Posted by: daw (daw72756@comcast.net) on Mon Mar 7 09:54:30 2011


> OK,
>
> So I went in the back yard swinging a 32" 20 oz., bat at the Swing Speed Radar and was getting 68-70 mph swings using rotational mechanics as best as I could and then tried it with linear mechanics as best as I understand it and my linear mechanics values were usually around 5 to 10 mph slower. But, I'm biased toward rotational mechanics and don't know how much of one type of mechanic was creeping into the other. I tried my best.
>
> I'm curious to know what others get?
>
> By the way, "daw" <???@????.???>, I would like to be able to use this quote ("Anyway Ted said throughout the day: "Hitting is a turning
> motion, not a lunging motion".") from your previous post but I need more reference info that just "daw". Can you supply that to me, please?
>
> Thanks!!!
>
>
> > I haven't been on this site for awhile so I'll rehash my Ted
> > Williams story. In 1977 I was a college baseball player and got to
> > attend a hitting clinic where Ted Williams spoke in the afternoon.
> > He was the best speaker ever and it remains one of my best sports
> > memories. Anyway Ted said throughout the day: "Hitting is a turning
> > motion, not a lunging motion". Somebody asked him when he shifted
> > his weight "from back to front" and he said "I don't shift my
> > weight at all. My weight is balanced between my legs at all times".
> > Ted's coaching point was rotating the hips, not the shoulders, but
> > he was talking "rotational". I don't recall him talking about
> > anything that could be called THT.




You can email me at the address above. The clinic was in the winter of 77 or 78, at Bellevue Community College (a suburb of Seattle). I was playing for U of W. Reggie Jackson,then in his prime for Oakland, was the other speaker on hitting, Wes Stock, then pitching coach for Oakland, spoke on pitching.

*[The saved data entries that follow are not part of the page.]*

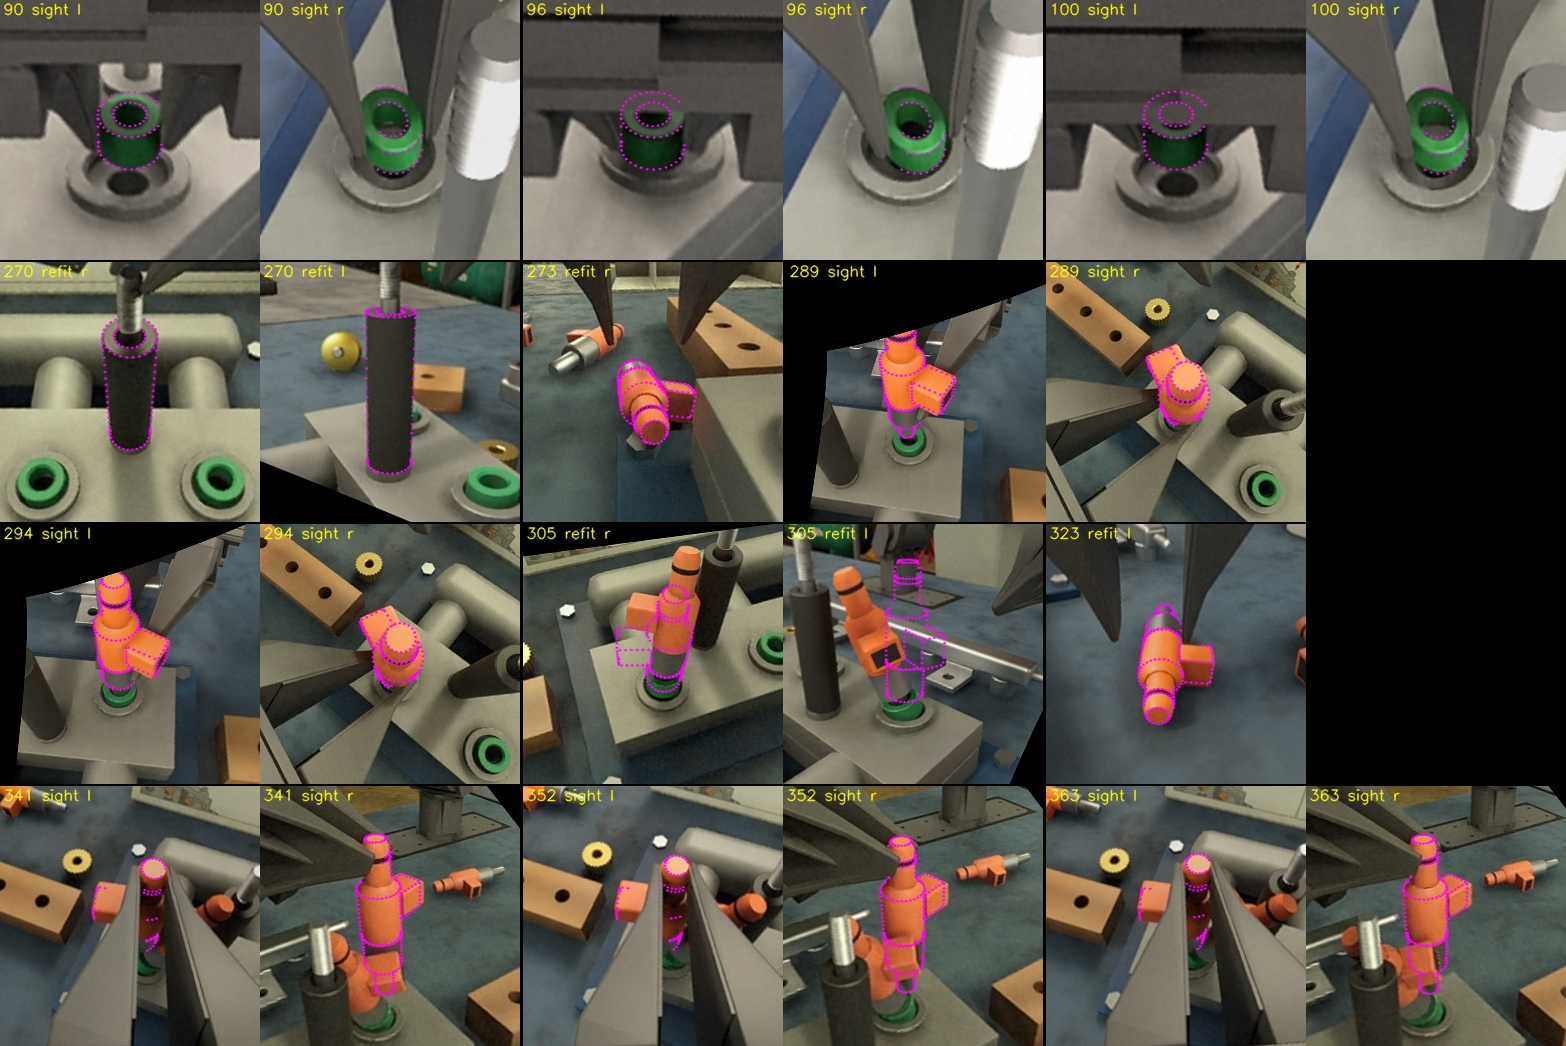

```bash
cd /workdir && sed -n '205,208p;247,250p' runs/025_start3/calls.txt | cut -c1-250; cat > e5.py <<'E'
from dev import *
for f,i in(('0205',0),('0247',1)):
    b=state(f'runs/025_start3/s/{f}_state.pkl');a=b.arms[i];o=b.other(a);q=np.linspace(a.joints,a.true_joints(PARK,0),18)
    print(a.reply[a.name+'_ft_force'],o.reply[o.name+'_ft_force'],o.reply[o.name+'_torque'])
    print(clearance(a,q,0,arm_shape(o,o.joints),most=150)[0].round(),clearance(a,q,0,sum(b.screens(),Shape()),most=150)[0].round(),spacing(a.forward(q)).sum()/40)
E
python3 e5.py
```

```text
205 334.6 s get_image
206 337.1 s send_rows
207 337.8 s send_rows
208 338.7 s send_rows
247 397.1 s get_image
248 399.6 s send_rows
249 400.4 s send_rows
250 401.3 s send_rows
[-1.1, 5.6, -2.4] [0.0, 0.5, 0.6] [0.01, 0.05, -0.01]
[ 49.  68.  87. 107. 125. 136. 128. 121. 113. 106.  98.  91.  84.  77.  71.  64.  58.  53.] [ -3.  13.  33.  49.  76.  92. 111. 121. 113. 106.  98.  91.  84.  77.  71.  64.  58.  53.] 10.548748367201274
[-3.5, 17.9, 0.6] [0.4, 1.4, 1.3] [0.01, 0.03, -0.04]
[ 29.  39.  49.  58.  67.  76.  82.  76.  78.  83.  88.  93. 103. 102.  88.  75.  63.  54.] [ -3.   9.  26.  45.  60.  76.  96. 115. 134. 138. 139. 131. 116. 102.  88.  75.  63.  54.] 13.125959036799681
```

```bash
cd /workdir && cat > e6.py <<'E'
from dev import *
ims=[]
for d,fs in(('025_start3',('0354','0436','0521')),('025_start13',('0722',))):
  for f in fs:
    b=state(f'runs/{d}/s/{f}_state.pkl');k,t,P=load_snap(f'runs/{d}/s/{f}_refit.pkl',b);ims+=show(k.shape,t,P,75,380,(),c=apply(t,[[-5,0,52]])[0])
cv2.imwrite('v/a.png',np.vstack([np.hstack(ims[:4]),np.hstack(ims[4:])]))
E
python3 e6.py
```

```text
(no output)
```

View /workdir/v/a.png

More than one person, including Jack, has addressed the fact that even major league hitters may not realize all there is to their own swing......At this particular clinic, Reggie spoke in the morning and emphasized "swinging down" on the ball. Ted spoke in the afternoon and as everyone here knows, advocated swinging "slightly up". There was something of a nervous titter among the crowd when he said 'swing up' and Ted asked what was the issue.......when someone told him Reggie just told us to "swing down", Ted laughed and said "Well, Reggie may THINK he's swinging down, but he's swinging UP". (And of course there is point where the hands come down.)

For the other poster last month.....My memory of Ted's comment on the "weight shift" issue is how I described it, and I took it to mean he advocated little, if any weight shift. I have a good memory of it because I was such a linear hitter that I literally couldn't figure out how one would swing a bat without explosive motion forward, even after trying myself. I didn't figure out what he was talking about for another 20 years or so, when I stumbled onto this site while coaching my daughter's fast-pitch little league team. Daughter still plays but I'm out of coaching so I'n not on here very often.